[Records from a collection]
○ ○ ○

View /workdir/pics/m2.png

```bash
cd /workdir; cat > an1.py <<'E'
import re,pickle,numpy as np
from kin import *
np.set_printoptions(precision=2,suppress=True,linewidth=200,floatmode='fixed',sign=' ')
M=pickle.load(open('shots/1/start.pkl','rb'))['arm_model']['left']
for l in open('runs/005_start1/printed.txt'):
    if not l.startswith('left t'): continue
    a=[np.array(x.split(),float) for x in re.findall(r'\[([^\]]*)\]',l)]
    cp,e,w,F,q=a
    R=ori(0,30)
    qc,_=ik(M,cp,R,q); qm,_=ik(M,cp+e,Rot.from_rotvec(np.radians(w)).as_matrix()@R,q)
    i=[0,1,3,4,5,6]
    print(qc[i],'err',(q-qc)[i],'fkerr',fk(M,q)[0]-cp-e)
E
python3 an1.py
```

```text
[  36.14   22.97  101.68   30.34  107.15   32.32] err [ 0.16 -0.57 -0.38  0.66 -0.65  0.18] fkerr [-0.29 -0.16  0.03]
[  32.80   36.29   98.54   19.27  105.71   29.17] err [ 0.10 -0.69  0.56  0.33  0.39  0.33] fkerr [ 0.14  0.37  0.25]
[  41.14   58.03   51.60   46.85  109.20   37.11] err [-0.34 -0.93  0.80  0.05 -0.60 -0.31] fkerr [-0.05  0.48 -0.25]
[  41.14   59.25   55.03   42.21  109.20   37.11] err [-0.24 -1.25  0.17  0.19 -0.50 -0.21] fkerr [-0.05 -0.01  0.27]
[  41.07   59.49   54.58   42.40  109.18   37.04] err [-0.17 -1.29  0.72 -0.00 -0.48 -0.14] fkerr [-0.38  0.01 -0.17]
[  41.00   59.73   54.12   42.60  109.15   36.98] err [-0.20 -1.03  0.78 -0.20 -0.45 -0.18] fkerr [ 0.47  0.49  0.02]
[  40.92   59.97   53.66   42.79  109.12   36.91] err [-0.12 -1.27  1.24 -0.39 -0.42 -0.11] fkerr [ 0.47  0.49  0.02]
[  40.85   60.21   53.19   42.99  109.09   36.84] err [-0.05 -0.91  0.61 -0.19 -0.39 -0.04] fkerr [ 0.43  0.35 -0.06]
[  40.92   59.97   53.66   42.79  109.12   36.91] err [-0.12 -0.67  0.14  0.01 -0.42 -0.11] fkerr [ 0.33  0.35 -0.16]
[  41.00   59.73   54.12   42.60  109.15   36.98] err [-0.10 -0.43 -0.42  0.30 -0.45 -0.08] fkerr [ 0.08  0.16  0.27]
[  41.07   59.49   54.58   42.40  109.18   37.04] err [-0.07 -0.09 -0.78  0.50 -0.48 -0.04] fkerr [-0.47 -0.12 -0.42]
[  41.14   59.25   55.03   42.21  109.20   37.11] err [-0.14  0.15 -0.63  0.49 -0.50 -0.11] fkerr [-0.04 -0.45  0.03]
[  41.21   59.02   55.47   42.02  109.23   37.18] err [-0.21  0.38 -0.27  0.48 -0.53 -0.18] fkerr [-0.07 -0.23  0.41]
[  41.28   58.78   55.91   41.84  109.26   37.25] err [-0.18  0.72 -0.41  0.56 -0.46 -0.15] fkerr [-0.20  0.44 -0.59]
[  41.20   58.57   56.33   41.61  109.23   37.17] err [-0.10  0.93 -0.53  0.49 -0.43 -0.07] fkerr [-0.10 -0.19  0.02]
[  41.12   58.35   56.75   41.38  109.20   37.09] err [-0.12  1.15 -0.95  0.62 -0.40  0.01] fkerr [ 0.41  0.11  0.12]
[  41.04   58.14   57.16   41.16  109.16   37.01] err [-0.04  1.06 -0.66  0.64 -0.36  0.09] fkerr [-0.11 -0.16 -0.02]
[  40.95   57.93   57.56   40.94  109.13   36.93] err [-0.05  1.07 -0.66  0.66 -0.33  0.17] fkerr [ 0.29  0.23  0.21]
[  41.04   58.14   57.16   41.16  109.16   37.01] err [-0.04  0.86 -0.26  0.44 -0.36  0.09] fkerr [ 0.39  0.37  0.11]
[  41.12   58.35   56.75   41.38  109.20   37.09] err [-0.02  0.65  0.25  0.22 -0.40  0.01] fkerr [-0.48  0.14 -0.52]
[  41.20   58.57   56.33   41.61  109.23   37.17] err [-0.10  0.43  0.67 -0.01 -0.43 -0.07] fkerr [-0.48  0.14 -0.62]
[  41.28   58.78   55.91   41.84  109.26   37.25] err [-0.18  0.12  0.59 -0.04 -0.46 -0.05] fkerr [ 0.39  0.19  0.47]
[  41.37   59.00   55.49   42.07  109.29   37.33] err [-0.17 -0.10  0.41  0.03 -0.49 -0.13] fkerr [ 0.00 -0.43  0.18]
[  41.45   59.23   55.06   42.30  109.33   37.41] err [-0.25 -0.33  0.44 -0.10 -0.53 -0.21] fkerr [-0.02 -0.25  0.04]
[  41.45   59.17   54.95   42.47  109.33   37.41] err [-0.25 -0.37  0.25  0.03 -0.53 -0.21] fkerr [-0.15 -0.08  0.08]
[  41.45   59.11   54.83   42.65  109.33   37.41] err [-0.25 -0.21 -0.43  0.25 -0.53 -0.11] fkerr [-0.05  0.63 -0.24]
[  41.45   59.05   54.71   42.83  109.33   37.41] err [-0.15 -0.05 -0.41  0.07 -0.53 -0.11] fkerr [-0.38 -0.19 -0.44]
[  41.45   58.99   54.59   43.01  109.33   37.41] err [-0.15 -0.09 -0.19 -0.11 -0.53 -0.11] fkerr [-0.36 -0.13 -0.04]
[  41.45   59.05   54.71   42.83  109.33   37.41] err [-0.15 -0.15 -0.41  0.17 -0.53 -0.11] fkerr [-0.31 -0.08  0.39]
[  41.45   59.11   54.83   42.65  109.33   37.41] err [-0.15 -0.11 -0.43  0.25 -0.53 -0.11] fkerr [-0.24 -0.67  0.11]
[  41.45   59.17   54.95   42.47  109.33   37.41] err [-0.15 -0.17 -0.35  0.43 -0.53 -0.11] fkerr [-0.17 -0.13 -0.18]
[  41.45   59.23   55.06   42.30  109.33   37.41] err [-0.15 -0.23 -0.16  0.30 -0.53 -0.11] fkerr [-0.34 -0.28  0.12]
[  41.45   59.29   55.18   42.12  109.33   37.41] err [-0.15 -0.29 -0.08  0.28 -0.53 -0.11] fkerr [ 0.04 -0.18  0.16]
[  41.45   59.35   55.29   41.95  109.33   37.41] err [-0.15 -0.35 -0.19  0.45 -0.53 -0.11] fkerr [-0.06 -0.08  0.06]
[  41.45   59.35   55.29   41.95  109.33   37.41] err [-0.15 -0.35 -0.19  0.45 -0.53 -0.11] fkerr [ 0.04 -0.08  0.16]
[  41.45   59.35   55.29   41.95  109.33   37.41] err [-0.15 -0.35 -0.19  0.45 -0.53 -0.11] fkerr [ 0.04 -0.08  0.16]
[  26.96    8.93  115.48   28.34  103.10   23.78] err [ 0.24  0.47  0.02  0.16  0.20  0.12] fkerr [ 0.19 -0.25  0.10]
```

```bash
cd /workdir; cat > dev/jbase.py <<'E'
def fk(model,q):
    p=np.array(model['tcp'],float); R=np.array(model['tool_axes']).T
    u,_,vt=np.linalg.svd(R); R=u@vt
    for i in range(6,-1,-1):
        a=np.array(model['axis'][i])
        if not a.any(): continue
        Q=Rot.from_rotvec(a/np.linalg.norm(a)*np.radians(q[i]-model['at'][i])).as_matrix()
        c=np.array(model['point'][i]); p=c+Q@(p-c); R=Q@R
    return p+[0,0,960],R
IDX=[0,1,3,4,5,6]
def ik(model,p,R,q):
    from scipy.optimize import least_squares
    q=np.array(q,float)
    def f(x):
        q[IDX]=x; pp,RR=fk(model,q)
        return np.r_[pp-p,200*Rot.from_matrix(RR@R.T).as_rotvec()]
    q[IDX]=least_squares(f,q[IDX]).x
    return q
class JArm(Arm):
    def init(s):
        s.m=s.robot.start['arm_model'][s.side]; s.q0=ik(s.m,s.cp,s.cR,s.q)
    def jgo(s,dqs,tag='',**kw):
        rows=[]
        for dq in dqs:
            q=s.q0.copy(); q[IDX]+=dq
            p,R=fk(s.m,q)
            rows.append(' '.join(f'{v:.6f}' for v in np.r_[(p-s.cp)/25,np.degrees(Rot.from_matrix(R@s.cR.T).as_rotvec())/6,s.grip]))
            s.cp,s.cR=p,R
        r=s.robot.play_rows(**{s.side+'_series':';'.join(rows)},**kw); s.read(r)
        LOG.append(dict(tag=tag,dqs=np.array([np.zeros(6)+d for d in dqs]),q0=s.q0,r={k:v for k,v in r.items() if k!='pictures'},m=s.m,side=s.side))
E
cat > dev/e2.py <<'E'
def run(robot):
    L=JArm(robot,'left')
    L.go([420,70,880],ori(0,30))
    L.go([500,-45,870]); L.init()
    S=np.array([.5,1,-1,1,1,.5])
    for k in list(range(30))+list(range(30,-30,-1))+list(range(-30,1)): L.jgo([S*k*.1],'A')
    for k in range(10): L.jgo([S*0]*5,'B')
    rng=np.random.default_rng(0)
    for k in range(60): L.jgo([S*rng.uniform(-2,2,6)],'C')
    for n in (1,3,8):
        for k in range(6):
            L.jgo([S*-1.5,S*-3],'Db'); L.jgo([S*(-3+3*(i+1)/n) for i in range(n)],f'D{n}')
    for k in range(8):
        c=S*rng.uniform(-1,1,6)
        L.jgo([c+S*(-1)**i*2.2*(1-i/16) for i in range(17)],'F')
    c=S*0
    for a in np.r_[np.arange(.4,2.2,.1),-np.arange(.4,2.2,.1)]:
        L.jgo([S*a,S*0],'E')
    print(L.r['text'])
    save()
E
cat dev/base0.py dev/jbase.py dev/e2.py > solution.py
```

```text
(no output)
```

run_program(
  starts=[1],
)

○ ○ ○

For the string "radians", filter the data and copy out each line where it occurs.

    qc,_=ik(M,cp,R,q); qm,_=ik(M,cp+e,Rot.from_rotvec(np.radians(w)).as_matrix()@R,q)
        Q=Rot.from_rotvec(a/np.linalg.norm(a)*np.radians(q[i]-model['at'][i])).as_matrix()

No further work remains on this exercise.